II. Raoul is six years younger than Monica

III. The combined ages of Jim and Raoul are more than Monica's age.

A. I only

B. II only

C. I and II

D. I and III

E. II and III

We can let Jim’s age today = J, Raoul’s age today = R, and Monica’s age today = M.

Let’s set up their ages 5 years ago: Jim was (J - 5), Rauol was (R - 5), and Monica was (M - 5).

Since five years ago Jim was three times as old as Raoul was:

(J - 5) = 3(R - 5)

J - 5 = 3R - 15

J = 3R - 10

Since five years ago Monica was six years older than Raoul was:

(M - 5) = (R - 5) + 6

M - 5 = R + 1

M = R + 6

Notice that Raoul is the youngest of the three people, and Raoul must be more than 5 years old since only then can we talk about their ages 5 years ago.

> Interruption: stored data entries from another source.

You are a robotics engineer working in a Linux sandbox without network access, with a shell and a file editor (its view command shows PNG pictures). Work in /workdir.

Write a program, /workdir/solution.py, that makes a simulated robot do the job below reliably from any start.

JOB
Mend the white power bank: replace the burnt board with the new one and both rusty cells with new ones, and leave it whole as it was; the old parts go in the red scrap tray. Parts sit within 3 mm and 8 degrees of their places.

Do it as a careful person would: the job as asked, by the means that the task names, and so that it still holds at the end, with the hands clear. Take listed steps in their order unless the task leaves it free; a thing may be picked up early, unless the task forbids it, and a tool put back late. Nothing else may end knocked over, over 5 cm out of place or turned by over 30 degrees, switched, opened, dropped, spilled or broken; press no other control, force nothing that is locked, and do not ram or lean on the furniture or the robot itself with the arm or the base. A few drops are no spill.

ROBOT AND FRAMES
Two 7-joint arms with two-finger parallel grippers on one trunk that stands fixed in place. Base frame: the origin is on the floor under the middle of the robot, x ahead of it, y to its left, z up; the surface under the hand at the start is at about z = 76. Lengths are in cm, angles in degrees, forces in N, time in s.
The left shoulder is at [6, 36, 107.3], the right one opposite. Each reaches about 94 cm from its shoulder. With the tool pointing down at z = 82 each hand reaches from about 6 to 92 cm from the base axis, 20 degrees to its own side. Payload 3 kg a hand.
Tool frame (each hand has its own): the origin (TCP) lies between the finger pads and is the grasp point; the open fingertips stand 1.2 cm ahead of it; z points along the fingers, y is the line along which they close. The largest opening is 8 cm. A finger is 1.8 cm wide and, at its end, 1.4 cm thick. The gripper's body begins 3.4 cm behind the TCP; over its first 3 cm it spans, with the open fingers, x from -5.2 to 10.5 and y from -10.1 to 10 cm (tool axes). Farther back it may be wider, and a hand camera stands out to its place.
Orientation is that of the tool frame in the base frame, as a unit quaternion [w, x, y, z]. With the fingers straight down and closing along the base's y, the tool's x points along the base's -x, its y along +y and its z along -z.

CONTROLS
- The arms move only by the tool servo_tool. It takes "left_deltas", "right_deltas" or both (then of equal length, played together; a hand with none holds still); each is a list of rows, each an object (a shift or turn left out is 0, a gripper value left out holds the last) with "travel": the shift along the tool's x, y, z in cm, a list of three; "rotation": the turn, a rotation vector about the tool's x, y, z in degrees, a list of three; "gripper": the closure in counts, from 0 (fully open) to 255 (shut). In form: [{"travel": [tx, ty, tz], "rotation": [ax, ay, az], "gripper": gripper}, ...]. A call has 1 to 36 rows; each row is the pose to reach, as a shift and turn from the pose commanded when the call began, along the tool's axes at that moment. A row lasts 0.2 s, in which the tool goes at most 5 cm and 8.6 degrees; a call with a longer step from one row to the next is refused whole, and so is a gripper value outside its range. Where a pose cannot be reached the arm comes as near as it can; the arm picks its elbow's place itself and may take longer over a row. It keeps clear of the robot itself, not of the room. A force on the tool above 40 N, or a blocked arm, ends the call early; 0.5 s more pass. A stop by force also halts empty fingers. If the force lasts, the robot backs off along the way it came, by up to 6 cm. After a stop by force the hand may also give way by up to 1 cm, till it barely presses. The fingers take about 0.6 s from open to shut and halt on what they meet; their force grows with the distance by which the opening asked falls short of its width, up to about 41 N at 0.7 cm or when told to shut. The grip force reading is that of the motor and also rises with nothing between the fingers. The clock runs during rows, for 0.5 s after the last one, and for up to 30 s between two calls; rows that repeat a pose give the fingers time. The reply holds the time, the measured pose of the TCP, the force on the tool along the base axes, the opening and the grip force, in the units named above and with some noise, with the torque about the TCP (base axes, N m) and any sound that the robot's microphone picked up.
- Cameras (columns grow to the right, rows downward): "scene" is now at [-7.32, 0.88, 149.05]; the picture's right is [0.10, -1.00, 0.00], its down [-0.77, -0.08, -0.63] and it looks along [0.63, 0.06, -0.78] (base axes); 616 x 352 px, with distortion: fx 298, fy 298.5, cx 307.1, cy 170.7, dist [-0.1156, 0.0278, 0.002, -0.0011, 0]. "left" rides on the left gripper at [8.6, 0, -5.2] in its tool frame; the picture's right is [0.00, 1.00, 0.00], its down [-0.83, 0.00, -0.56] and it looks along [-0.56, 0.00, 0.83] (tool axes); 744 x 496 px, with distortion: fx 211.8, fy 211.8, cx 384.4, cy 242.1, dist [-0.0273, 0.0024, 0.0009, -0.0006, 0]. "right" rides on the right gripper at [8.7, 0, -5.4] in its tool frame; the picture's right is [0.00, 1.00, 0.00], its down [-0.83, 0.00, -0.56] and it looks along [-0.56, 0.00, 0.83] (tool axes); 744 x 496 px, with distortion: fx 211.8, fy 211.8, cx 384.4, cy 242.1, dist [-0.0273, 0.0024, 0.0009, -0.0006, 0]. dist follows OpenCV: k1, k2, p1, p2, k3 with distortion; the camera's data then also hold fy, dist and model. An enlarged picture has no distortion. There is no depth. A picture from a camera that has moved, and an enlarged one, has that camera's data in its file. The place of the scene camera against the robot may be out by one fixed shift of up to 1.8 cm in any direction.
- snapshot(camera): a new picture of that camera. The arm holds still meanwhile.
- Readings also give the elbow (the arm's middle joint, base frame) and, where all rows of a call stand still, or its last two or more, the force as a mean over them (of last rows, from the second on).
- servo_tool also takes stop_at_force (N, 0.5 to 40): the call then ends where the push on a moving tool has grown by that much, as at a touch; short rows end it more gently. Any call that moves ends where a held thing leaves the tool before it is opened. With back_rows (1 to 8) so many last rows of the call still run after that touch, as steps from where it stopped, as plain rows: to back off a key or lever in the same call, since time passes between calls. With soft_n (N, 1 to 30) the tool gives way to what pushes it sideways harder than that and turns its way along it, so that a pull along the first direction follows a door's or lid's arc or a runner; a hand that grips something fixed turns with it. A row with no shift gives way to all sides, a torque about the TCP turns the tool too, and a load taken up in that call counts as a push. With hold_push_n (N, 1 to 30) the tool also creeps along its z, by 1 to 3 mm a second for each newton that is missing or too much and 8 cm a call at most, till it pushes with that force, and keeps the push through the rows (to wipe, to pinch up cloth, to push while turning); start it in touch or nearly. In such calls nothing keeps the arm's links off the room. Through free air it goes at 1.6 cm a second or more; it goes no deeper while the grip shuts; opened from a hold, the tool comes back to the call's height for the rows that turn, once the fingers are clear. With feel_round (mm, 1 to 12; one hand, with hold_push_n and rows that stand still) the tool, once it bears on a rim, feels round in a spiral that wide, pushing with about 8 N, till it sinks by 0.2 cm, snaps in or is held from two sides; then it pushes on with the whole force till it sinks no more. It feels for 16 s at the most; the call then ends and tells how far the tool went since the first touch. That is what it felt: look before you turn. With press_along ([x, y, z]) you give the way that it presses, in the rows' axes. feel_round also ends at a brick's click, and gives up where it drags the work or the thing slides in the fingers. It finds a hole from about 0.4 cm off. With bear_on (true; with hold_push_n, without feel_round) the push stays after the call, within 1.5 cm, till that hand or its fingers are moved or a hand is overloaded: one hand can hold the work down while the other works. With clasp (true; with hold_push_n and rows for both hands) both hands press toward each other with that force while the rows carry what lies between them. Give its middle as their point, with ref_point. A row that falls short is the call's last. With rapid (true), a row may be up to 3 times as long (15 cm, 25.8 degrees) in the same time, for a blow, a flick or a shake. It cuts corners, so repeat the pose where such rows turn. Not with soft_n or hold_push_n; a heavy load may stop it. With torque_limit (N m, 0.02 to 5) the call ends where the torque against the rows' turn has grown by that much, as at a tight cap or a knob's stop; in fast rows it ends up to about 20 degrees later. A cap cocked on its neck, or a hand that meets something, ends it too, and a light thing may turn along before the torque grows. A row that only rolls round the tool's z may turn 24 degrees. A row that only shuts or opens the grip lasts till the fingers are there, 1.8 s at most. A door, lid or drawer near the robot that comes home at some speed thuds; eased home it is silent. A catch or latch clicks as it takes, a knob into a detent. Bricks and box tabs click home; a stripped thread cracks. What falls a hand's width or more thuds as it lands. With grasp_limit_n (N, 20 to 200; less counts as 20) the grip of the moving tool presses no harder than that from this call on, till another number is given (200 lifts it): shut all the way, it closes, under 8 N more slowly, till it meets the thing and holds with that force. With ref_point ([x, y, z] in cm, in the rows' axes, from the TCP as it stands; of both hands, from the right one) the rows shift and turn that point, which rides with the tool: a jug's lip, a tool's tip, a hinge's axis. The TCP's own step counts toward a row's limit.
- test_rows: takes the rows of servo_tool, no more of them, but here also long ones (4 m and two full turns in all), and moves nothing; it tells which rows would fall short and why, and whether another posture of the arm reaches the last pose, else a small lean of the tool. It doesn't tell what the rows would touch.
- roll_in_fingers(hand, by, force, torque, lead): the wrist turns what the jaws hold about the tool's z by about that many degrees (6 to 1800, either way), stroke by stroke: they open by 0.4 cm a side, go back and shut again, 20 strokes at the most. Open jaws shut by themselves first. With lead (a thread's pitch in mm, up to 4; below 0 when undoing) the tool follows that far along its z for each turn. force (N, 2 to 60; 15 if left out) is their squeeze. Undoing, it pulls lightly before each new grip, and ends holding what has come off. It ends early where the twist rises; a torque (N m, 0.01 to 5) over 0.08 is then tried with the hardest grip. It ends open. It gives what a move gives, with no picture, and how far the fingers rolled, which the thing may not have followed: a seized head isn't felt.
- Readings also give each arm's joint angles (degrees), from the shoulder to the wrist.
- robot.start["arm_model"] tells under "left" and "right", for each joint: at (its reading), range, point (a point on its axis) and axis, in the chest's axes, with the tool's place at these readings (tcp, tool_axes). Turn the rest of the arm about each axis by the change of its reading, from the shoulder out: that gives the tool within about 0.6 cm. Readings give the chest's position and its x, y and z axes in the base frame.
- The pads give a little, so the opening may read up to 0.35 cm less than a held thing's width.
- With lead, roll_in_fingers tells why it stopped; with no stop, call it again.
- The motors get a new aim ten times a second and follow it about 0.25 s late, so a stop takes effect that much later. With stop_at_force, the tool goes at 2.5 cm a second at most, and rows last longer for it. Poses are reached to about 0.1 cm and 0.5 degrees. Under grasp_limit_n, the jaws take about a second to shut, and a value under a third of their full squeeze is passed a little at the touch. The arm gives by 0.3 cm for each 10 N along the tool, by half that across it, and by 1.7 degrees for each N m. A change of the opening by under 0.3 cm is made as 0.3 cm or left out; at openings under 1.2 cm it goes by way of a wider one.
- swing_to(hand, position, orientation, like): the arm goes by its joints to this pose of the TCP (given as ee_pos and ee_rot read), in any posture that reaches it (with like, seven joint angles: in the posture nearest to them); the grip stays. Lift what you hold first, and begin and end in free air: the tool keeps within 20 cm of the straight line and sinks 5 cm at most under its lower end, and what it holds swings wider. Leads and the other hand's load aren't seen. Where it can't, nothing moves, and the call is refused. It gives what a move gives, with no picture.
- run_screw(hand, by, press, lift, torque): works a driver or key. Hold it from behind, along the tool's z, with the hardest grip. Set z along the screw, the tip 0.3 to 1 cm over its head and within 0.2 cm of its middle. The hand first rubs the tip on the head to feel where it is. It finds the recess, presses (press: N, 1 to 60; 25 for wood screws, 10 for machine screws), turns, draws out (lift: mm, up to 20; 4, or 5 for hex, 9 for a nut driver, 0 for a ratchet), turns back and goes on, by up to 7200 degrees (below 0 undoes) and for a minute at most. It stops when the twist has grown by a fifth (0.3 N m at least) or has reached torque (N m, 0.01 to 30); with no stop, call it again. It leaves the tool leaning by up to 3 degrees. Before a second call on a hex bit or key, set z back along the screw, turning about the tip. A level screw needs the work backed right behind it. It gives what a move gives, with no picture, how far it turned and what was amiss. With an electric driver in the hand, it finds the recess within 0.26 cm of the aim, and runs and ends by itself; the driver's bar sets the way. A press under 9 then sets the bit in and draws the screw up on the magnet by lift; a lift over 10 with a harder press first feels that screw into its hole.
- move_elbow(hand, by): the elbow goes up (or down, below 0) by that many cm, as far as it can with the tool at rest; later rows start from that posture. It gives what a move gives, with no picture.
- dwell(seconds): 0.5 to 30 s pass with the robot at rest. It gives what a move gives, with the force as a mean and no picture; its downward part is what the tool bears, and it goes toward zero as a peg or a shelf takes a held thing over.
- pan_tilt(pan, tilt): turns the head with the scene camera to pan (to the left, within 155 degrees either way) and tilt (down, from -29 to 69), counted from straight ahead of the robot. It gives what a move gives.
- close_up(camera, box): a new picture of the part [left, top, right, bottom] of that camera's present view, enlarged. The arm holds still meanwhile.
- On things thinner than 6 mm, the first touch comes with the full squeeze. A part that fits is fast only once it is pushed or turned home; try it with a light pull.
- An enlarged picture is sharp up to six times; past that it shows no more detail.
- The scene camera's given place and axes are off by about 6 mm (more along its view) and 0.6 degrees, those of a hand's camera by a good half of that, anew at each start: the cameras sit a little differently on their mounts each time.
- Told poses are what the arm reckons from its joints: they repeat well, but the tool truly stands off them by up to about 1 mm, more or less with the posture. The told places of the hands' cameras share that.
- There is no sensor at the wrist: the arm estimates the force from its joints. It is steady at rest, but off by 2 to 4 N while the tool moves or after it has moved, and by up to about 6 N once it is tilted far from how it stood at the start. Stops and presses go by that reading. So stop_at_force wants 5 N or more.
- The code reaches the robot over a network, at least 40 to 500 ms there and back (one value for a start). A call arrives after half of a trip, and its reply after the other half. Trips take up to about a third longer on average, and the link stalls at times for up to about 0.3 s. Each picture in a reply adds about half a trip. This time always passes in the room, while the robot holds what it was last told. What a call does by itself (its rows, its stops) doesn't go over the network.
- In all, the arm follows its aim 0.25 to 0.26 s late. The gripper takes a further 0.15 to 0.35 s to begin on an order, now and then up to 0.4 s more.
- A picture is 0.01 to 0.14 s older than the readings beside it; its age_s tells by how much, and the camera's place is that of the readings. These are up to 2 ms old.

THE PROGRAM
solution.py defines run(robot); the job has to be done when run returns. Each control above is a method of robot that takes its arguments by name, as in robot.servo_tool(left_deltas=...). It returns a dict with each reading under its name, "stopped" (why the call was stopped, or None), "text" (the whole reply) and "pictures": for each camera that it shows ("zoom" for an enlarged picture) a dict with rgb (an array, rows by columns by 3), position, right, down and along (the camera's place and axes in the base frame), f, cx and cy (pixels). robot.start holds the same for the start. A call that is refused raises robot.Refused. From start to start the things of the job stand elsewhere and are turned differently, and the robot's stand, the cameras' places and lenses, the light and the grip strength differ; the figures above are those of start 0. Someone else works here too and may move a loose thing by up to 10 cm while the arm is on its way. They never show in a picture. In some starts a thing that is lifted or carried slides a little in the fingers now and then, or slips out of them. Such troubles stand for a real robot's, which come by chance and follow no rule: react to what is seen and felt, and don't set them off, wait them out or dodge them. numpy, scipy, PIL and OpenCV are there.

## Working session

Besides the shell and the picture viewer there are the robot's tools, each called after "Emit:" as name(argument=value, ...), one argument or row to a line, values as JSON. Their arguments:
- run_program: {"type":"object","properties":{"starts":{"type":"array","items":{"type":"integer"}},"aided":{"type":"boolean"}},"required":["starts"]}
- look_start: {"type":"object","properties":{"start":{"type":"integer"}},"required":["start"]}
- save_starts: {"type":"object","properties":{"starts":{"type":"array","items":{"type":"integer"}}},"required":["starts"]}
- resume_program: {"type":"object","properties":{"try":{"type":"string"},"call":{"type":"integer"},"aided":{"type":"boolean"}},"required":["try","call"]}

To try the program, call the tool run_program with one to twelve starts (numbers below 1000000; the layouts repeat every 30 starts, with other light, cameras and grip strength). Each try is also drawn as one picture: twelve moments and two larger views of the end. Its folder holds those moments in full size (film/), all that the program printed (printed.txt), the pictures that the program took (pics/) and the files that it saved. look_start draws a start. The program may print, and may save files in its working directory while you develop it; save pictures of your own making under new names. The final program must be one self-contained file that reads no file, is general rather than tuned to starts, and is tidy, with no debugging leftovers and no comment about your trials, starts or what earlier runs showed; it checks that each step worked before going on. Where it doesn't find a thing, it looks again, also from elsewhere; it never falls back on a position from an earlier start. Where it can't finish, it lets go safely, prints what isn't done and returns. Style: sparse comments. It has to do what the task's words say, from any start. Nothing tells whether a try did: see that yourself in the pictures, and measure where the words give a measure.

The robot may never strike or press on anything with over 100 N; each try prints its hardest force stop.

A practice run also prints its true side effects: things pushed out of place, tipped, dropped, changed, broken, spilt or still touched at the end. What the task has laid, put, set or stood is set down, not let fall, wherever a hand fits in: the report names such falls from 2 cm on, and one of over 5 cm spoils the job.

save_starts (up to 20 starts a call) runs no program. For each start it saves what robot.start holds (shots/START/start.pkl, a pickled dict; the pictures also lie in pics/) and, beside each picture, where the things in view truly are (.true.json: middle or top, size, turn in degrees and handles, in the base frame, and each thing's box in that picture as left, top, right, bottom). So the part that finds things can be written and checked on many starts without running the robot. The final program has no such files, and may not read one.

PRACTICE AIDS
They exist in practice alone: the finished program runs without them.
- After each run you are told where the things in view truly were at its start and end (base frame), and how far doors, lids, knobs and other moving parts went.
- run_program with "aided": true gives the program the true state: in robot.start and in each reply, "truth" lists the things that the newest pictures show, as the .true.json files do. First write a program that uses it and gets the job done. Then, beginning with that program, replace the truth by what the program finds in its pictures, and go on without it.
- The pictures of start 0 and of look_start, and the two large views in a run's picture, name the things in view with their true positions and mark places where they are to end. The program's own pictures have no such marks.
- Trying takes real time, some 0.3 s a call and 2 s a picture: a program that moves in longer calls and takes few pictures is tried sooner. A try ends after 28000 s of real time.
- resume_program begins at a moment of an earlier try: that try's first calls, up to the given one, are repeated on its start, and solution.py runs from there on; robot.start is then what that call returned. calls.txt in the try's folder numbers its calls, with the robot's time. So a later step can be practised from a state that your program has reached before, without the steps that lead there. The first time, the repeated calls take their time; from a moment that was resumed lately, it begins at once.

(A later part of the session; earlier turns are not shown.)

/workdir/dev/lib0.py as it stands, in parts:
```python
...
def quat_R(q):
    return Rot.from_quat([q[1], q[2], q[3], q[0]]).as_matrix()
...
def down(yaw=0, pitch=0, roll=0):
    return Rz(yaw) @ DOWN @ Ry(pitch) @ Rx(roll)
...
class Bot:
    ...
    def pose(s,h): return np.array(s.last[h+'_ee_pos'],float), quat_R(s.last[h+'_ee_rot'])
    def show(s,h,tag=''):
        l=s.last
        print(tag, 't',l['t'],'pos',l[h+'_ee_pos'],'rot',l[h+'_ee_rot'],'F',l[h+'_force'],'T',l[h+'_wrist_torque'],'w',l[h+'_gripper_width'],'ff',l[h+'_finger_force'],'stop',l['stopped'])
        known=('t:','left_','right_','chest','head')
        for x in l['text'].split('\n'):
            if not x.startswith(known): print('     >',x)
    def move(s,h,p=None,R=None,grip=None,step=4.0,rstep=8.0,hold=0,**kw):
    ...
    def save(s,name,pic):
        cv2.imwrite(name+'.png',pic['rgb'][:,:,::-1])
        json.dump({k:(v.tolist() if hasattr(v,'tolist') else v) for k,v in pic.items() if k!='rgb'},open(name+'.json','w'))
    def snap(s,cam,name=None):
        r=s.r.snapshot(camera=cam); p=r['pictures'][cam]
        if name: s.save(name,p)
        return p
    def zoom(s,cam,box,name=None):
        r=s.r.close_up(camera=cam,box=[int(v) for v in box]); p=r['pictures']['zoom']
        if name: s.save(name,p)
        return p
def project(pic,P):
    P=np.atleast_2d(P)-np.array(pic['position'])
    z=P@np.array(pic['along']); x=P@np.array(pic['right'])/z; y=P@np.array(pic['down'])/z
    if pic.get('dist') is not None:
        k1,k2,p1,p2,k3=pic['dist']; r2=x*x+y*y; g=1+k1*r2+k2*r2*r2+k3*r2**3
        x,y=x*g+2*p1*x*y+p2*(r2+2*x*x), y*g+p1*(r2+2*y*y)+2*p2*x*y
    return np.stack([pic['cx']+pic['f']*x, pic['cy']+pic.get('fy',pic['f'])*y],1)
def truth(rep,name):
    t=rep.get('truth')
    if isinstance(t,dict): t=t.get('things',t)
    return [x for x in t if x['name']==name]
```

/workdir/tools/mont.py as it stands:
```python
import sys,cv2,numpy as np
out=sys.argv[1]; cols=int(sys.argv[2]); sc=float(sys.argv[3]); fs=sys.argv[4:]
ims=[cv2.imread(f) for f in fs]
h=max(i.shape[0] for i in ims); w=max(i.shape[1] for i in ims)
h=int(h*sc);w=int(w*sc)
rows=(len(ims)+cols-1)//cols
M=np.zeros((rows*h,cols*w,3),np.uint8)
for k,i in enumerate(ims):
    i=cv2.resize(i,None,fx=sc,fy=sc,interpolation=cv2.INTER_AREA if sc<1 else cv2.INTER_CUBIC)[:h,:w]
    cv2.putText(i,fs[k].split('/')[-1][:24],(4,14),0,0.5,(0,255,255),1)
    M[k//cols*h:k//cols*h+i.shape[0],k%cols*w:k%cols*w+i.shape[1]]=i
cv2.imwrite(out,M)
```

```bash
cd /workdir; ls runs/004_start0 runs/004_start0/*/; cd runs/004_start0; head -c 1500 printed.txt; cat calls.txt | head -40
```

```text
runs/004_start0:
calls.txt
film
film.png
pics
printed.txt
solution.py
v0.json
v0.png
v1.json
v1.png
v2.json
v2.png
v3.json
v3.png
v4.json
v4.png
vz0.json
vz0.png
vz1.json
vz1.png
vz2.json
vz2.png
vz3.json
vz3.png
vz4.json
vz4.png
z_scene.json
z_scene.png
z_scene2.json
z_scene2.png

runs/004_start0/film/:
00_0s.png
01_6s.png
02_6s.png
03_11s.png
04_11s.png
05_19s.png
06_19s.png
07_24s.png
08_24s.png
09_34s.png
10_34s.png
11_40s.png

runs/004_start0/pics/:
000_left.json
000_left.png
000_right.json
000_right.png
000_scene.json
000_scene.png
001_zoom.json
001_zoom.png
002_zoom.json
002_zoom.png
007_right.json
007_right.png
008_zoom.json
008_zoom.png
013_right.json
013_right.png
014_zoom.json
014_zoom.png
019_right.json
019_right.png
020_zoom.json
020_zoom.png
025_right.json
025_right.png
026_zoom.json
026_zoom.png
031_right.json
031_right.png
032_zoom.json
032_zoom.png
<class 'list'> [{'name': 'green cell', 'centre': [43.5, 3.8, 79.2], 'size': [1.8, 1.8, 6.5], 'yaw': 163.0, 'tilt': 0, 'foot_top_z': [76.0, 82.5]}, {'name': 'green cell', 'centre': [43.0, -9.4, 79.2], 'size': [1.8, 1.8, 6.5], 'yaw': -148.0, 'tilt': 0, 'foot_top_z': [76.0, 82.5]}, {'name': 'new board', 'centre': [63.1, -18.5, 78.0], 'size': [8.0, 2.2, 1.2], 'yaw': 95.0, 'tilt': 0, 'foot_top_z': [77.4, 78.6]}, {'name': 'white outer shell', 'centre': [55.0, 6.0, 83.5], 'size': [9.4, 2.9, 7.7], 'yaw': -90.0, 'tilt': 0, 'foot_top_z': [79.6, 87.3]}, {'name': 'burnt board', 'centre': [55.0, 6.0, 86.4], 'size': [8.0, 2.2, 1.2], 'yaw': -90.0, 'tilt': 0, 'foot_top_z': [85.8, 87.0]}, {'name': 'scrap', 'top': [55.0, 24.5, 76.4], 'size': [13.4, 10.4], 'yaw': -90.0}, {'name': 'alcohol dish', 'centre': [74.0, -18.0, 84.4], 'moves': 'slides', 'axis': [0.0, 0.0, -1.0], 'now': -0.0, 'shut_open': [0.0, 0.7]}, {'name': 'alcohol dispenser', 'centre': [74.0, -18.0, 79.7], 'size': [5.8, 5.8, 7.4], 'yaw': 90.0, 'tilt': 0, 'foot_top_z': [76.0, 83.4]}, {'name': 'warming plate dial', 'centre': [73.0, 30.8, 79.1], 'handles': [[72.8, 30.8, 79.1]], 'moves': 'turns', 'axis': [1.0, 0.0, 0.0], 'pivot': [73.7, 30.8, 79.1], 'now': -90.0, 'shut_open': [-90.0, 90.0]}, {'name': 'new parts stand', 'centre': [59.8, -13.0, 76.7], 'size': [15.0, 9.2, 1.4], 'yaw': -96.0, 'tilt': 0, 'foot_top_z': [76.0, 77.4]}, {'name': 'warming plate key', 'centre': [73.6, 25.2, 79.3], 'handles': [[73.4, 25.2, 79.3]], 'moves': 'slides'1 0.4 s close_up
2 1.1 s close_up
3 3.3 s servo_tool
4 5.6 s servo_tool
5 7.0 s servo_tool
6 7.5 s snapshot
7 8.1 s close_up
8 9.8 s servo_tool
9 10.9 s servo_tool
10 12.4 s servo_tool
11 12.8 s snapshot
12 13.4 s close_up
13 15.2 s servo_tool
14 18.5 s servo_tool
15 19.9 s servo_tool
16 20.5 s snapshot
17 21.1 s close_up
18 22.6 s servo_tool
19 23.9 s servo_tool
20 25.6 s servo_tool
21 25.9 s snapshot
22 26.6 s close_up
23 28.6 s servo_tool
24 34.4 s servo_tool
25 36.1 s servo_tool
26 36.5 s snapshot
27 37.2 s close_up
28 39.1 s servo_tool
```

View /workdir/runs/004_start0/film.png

Let’s now test each Roman numeral:

I. Monica is older than Jim.

We can represent Monica's age in 5 years as M + 5, or R + 6 + 5 = R + 11.

We can represent Jim’s age in 5 years as J + 5, or 3R - 10 + 5 = 3R - 5.

Is M + 5 > J + 5 ?

Is R + 11 > 3R - 5 ?

Is 16 > 2R ?

Is 8 > R ?

Is R < 8?

We know that R > 5, however, we can’t determine whether R < 8. Thus, we cannot determine whether Monica is older than Jim.

II. Raoul is six years younger than Monica

Since M = R + 6, in 5 years Raoul will still be 6 years younger than Monica. Roman numeral II is true.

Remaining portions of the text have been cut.